When my daughter is not having a bad day I truly feel like the luckiest mummy alive to have such a gifted daughter and one who can be so loving and who comes out with the funniest things that have us both in fits of laughter. She is my world and I love her so much.
At the age of just 2 she could write her own name, and drew her first amazing painting in Nursery inspired by the painter Van Gogh’s ‘Starry Night’ – "Mummy’s little Van Gogh" I used to call her.
Since her diagnosis, people often say “She looks normal to me” because on the outside my daughter is like any other a child. But on the inside my now 9 year old daughter struggles with the most simple tasks.
Like getting dressed, getting in and out of the bath. One of the most difficult is still going to bed due to her hyperactivity. Bedtime to my daughter means doing back flips and cartwheels around her room! Which more than not result in major tantrums and I’m usually left exhausted when I reach my bed at around midnight!

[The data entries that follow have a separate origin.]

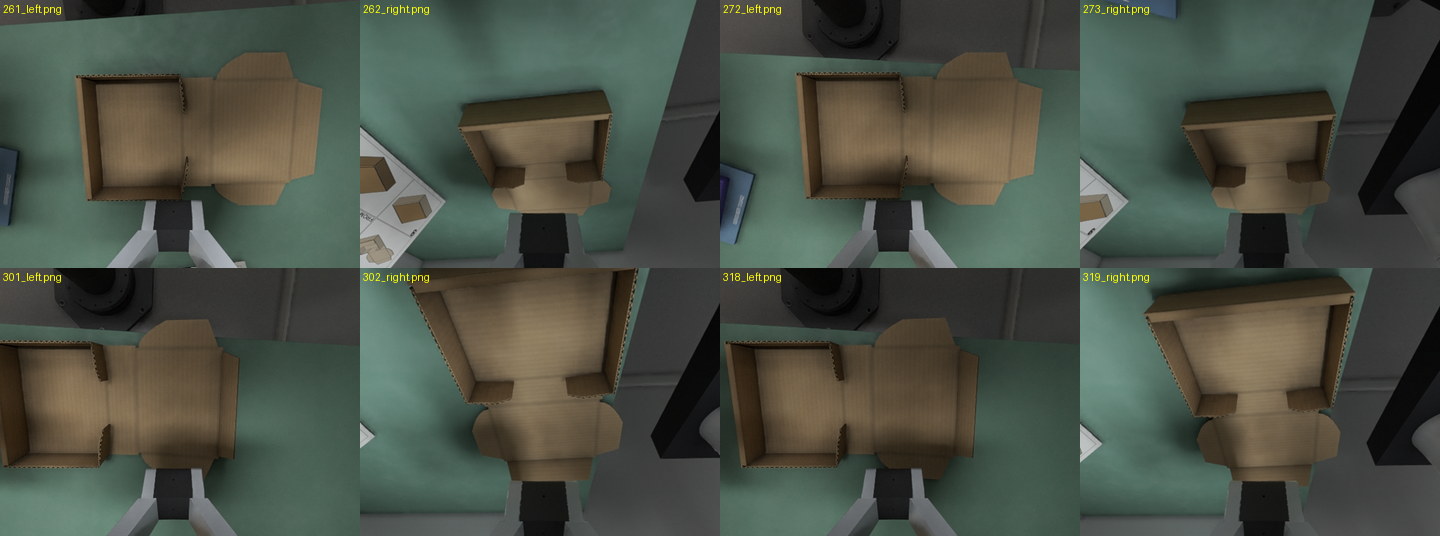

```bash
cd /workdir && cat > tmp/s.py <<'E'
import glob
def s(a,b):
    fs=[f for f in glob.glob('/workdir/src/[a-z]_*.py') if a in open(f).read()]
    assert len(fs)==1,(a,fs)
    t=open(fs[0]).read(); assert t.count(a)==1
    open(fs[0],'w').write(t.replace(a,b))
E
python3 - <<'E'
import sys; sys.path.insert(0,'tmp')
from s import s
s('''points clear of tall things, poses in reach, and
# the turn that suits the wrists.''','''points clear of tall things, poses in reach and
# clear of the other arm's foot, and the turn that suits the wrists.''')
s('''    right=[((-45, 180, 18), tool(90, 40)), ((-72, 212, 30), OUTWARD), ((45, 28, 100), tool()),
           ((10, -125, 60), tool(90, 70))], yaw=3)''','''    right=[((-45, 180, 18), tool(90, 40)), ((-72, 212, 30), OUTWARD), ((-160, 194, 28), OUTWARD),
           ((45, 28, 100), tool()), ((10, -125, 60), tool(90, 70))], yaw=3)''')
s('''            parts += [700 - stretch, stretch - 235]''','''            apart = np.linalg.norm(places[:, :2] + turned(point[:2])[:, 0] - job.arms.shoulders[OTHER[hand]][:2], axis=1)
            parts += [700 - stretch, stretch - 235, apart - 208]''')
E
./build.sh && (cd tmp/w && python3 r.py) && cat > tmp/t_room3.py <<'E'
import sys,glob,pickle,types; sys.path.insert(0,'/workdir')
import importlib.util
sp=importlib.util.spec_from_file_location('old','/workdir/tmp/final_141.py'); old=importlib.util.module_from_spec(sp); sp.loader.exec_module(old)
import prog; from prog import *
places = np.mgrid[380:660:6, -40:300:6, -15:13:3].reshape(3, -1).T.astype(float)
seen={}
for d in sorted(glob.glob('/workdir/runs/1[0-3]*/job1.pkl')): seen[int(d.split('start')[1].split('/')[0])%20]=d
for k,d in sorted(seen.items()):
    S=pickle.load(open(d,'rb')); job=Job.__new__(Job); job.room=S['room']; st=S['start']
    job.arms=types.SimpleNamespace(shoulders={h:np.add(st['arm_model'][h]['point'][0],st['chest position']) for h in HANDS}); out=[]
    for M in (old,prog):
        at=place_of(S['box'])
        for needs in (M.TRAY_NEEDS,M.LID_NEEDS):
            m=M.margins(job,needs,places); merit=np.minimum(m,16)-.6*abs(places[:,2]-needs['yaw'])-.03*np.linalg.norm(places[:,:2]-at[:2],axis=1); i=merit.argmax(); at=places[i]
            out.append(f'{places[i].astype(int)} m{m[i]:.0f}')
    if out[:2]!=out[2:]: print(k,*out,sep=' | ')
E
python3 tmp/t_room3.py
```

Shopping can result in melt downs from poking food in the aisles, to fighting me for the basket or trolley.
On the calmer side of things, my daughter may request a treat like a toy or a small snack which means she leaves the store happily while skipping down the road, but even then and on the rarest occasions this doesn’t always work and her major melt downs still persists.
In these situations I am 9 times out of 10 left hovering awkwardly above the floor trying to calm my daughter down in front of what feels like ‘millions’ of people shopping while she lays on the floor screaming.
You can imagine how embarrassing this can be when you are trying to explain to the passers-by that your daughter is having a meltdown while holding several shopping bags around you. Not the most flattering look I must tell you.
Thankfully a lot of people come to me and understand and then walk away after I have spoken to them and explained my situation. While others have been known to ask me whether I am the mother of my own child while I try to calm my daughter by talking to her due to the fact I am mixed race and my daughter is a different complexion to me. All this drama because I told my daughter that she couldn’t have a sweet she wanted.
I always feel to say to the passer-by’s - "I am her mother and this is my weekly struggle. So please, make your approach a little less confrontational and a little bit more helpful – thanks."
To be honest, I never knew how much ADHD can affect family life or for the person who has it. I mean 5 years ago I didn’t know what ADHD was!
The precious moments with my daughter are what I look forward to, the times where we cuddle, read, laugh, paint, and go on our adventures to different places. These are what get me through on the days where I feel like the whole world is on my shoulders or where I have cried from feeling helpless to my situation. I look forward to the positives, the precious time when all is calm and peaceful.
Looking back, it is unbelievable how I even managed to study and gain a degree in drama and theatre studies after all I was going through but I did it even with my daughter screaming and kicking on most evenings that I attended class.
I remember once going into my rehearsals with bits of banana wiped down me from a tantrum my daughter had just had. 4 years after studying and with a lot of persistence I now have a degree. I even created my own solo performance based on a life of a single mother.
My daughter was 3 years old when I began studying and was 8 when I graduated and received a Harold and Jean Brook prize award. I did it, and persevered despite what life threw at me, through the good and bad days and as a single mum.
Jessica Phillips is a single mother and emerging writer/ performance artist. Jessica gained a BA HONS in theatre and Drama Studies at Birkbeck, University of London. She has taken part in two readathons events to raise money for the 'Rose Reveal project', in 2014 and played 'Prince Escalus' in William Shakespeare's 'Romeo and Juliet' adapted by the Rose Theatre. Jessica is currently working on her second play and also in the process of writing her first novel.